死者德雷伯先生和他的秘书斯坦格森先生以到欧洲旅游为名,在夏庞蒂埃太太家租住了三个星期左右。在夏庞蒂埃太太的眼睛里,斯坦格森是个安静、矜持、有良好教养的先生。但他的东家却是一个生性放浪、举止粗俗、完全不知任何礼节的家伙。德雷伯先生不仅酗酒,更是对女仆的态度也到达了令人难以忍受的放肆地步。这还不算完,很快,德雷伯就对艾丽斯也是那副随便的德行,不止一次对她说一些不堪入耳的混账话。他甚至有一回抓住艾丽斯的手,把她抱住,就连斯坦格森先生都看不下去了。
夏庞蒂埃太太本想回掉德雷伯先生,但是现在正好是租房的淡季,而德雷伯出手也并不吝啬,夏庞蒂埃太太有一个儿子在海军服役又得花不少钱,她不愿少掉这笔收入,只得忍了。但到了后来,德雷伯实在让夏庞蒂埃太太无法忍受,便回掉了他。但是那位先生离开没多久竟又只身回来了。他喝醉了,兴奋异常,拉着艾丽斯的手,便说要她和他一起私奔。这把艾丽斯吓坏了。德雷伯抓住艾丽斯的手腕,一个劲地把她往门口拽,夏庞蒂埃太太惊叫起来。就在这时,夏庞蒂埃太太的儿子阿瑟回来了。他当时就举着棍子给了色胚德雷伯一顿好打,打完之后还拿了帽子跟了出去。夏庞蒂埃太太也不知阿瑟什么时候回来的,但第二天报纸上就报道了德雷伯先生死于非命的消息。

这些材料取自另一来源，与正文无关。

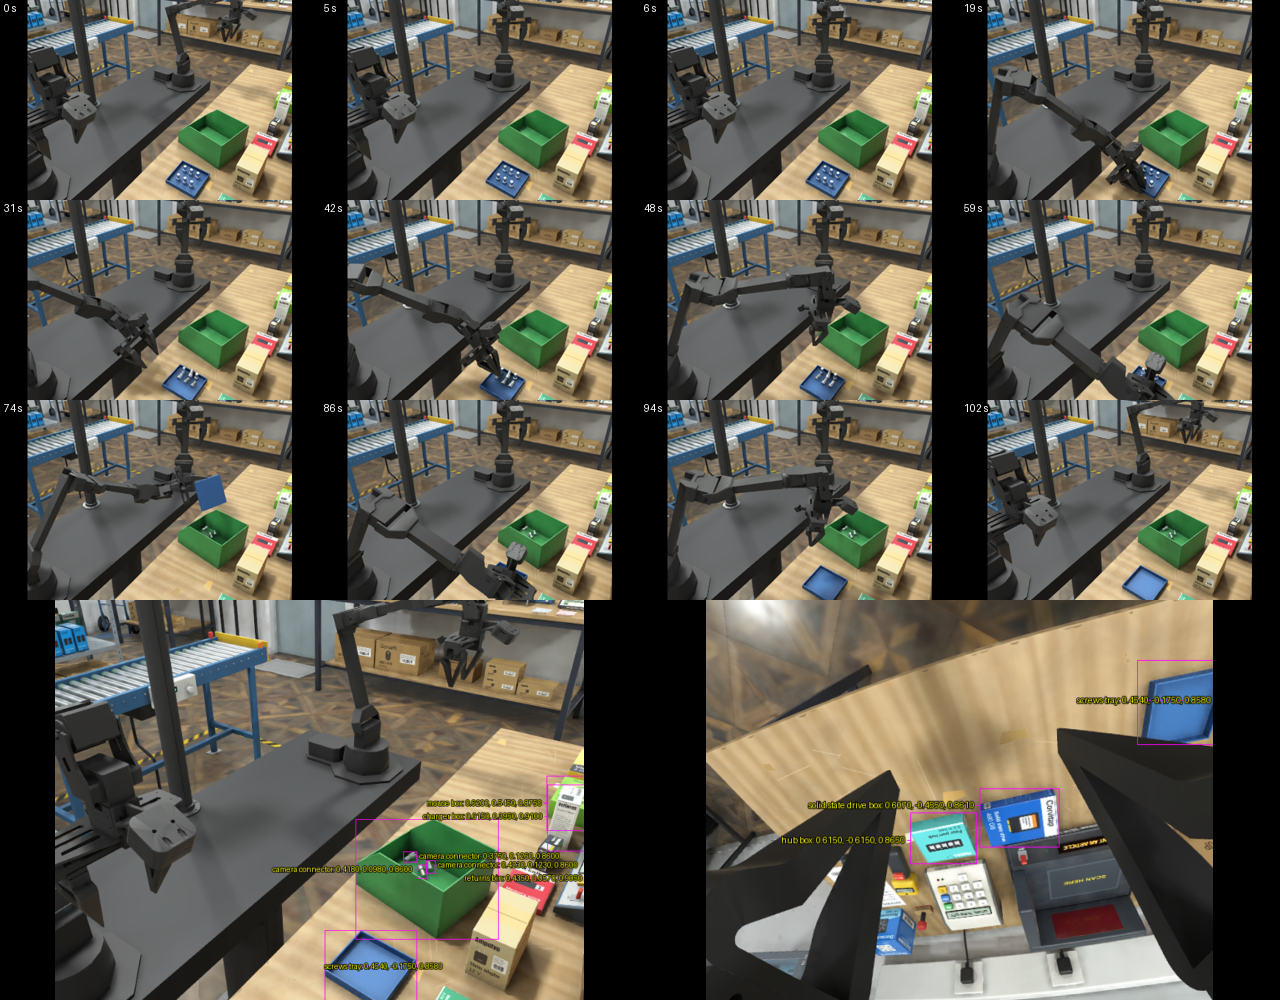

我不禁为那位阿瑟先生有些不平,不得不说那位艾丽斯小姐简直是蠢到没有脑子。当初在被德雷伯调戏非礼的时候,就该给那位先生一个今生都难以忘怀的教训,柔柔弱弱只知低声抗拒只会让色狼有那啥啥欲啊姑娘!就算柔弱的淑女无法和不要脸的色鬼沟通,可是,看,哥哥都为你出头了。就算哥哥杀了人,那他也一定是为了自家妹子被色狼揩油而抱不平罢了,说不定是越想越气,故而下手就没了轻重。谁喜欢有事没事去杀个人啊,又不是人人都是杀人狂变态。可是艾丽斯呢,转眼警察一上门就把哥哥的事儿给捅个底儿朝天了。这究竟是不是阿瑟做的还没影呢,这姑娘就认定了真有那么一回事似的。也不想想那阿瑟究竟是为了谁啊,就算是陌生人都未必会那么做。更何况,单就德雷伯先生的所作所为来看,他根本就是死有余辜。那位阿瑟先生真是不值得为这样一个关键时刻掉链子的妹子而去打人。我觉得华生说得对,我要推翻我在第七章说过的话。像德雷伯这样的人,少一个这个世界的空气也会好得多。此刻,我再次万分庆幸自家的房客先生们之中没有这么不靠谱儿的家伙。
阿瑟先生现今自然是已经被逮捕了。
格雷格森的思路已经很清晰了,他嘲笑他的同事——莱斯特雷德先生,走上了一条岔道(寻找秘书斯坦格森),怕是不会有什么收获。